Las mujeres representan una mayoría en la Iglesia Católica pero, lamentablemente, una mayoría silenciada bajo el férreo y extenso poder masculino de la jerarquía eclesiástica.
Una de las transformaciones más necesarias y radicales que debe acometer el Papa Francisco en la Iglesia es dignificar el papel de las mujeres dentro de la propia institución. No en vano, las monjas católicas no sólo entregan su vida a Dios dedicándose a la “servidumbre” — que no al “servicio”— de los hombres, sino que renuncian a la maternidad, el don más preciado de cualquier mujer, como requisito imprescindible en el cumplimiento de su vocación religiosa sin esperar nada a cambio.
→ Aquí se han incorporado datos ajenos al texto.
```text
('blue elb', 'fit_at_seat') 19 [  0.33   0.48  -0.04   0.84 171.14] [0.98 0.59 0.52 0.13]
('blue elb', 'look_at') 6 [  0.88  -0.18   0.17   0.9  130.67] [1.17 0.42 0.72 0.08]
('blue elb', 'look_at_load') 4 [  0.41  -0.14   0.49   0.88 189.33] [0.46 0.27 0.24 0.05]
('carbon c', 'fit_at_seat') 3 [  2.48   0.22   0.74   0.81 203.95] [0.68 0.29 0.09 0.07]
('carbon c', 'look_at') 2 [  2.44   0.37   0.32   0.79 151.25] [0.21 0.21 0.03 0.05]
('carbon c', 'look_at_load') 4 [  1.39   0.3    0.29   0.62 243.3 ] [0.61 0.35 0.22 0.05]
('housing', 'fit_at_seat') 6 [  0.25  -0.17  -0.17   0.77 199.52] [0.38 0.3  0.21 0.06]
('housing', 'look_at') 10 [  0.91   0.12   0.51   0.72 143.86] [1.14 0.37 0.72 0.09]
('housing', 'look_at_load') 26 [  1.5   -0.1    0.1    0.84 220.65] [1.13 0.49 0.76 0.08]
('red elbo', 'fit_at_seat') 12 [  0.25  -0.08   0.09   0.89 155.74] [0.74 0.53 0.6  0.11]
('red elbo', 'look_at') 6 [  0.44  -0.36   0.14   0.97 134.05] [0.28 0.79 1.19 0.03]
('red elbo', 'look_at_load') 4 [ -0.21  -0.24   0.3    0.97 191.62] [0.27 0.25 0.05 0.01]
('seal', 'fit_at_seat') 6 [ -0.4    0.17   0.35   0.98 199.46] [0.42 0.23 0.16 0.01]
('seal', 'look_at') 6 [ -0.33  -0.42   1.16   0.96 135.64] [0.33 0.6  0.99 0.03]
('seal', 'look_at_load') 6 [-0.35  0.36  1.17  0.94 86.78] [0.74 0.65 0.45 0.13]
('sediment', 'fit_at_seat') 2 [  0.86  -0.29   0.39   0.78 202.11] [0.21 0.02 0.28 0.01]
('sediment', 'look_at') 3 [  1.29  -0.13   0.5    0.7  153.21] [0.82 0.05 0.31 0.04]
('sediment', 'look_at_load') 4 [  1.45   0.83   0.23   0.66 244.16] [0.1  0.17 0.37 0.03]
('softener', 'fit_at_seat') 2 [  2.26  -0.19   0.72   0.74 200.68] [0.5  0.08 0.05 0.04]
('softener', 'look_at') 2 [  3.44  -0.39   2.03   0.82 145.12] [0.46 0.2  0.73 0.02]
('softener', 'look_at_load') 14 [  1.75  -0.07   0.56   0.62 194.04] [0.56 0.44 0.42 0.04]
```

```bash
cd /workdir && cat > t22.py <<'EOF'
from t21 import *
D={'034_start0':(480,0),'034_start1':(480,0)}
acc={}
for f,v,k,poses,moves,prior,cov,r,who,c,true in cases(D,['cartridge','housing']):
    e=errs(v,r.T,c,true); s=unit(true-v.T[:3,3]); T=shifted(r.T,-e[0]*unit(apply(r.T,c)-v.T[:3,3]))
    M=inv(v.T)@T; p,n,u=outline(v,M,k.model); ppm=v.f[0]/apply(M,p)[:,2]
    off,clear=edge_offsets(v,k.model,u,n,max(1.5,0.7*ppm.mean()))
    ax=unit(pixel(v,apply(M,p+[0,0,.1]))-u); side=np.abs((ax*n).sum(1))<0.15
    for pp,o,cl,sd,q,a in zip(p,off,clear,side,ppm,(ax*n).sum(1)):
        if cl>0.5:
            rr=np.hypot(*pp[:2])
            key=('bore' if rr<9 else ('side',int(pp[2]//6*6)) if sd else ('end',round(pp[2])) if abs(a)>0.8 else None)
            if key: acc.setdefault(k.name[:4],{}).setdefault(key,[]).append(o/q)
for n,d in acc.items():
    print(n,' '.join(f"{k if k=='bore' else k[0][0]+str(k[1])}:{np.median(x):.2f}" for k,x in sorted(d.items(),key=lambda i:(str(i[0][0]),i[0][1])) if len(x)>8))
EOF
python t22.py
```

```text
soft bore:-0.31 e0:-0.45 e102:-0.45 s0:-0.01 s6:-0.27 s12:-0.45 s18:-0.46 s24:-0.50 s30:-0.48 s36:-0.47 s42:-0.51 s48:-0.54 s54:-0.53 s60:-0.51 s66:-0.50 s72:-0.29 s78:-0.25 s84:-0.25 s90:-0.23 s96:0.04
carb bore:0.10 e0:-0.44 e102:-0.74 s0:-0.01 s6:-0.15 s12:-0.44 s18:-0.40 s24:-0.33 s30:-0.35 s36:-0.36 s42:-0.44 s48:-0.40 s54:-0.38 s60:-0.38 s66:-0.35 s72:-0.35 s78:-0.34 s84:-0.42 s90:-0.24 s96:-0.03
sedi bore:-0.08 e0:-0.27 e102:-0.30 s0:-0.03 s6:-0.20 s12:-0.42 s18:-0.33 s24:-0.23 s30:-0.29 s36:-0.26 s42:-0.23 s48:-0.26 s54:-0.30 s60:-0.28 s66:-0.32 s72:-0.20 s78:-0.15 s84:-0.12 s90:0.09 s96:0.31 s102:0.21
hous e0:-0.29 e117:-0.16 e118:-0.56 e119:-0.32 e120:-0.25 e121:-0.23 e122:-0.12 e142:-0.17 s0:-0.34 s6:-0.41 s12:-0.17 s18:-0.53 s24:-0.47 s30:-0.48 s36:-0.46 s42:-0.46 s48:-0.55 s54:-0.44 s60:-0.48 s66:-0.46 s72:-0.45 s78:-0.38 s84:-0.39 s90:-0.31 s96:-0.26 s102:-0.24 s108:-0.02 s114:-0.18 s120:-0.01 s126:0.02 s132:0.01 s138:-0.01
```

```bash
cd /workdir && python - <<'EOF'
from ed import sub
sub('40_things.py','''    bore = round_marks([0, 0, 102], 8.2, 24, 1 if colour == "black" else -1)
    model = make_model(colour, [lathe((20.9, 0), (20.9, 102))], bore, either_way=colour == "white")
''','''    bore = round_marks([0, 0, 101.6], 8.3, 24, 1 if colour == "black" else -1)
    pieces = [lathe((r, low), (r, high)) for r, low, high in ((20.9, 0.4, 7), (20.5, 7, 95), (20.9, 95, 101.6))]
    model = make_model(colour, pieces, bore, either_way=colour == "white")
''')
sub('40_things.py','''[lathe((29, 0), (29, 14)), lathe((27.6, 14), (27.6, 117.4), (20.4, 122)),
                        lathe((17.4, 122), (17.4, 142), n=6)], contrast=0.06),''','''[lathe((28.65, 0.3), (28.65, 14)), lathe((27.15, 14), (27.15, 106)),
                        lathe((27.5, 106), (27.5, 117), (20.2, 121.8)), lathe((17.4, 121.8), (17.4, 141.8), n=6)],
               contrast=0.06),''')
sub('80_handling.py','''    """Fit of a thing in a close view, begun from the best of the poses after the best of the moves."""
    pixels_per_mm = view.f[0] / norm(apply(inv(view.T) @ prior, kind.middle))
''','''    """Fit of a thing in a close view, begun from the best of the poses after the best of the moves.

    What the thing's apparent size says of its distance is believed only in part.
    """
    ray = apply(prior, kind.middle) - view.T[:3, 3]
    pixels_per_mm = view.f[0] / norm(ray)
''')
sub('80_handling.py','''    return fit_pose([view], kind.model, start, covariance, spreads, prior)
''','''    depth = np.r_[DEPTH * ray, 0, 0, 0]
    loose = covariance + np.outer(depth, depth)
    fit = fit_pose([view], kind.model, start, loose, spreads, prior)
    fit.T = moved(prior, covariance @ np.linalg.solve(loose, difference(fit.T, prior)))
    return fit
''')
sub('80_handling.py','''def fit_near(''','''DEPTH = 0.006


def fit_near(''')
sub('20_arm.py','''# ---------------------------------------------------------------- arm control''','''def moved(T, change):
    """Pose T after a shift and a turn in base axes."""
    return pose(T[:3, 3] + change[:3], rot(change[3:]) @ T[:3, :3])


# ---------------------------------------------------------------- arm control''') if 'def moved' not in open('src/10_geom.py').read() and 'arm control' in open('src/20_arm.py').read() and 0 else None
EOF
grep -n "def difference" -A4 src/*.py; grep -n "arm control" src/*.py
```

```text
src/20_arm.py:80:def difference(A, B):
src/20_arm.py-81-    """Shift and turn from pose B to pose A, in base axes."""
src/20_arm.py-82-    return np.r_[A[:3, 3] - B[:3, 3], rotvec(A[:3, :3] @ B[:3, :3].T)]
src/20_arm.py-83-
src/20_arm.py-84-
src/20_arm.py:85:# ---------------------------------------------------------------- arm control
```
“No se puede entender una Iglesia sin mujeres”, así se ha expresado el Papa en diversas ocasiones ante los fieles y ante los medios de comunicación, en clara alusión a la incorporación de la mujer a la ordenación sacerdotal y a los órganos de gobierno de la Santa Sede, y un gran número de católicos por fin se siente escuchado y apoya activamente esta declaración.
En este siglo XXI, cuando la mujer ya ha alcanzado las más altas cotas de liderazgo a nivel internacional en política, ciencia, economía, educación, cultura… persiguiendo un claro modelo de igualdad entre hombres y mujeres, resulta incongruente e impensable seguir creyendo en una Iglesia instalada en tiempos ancestrales que sigue siendo gobernada exclusivamente por hombres.
El cambio no es sólo necesario, es urgente, de ello depende la supervivencia y la credibilidad de la institución católica. No se puede mantener una Iglesia que proclama a gritos la igualdad entre hombres y mujeres en la sociedad actual, mientras discrimina abiertamente a la mujer dentro de su propia estructura de gobierno. Es una situación humillante, despreciable, vergonzosa y contraria a la dignificación del ser humano.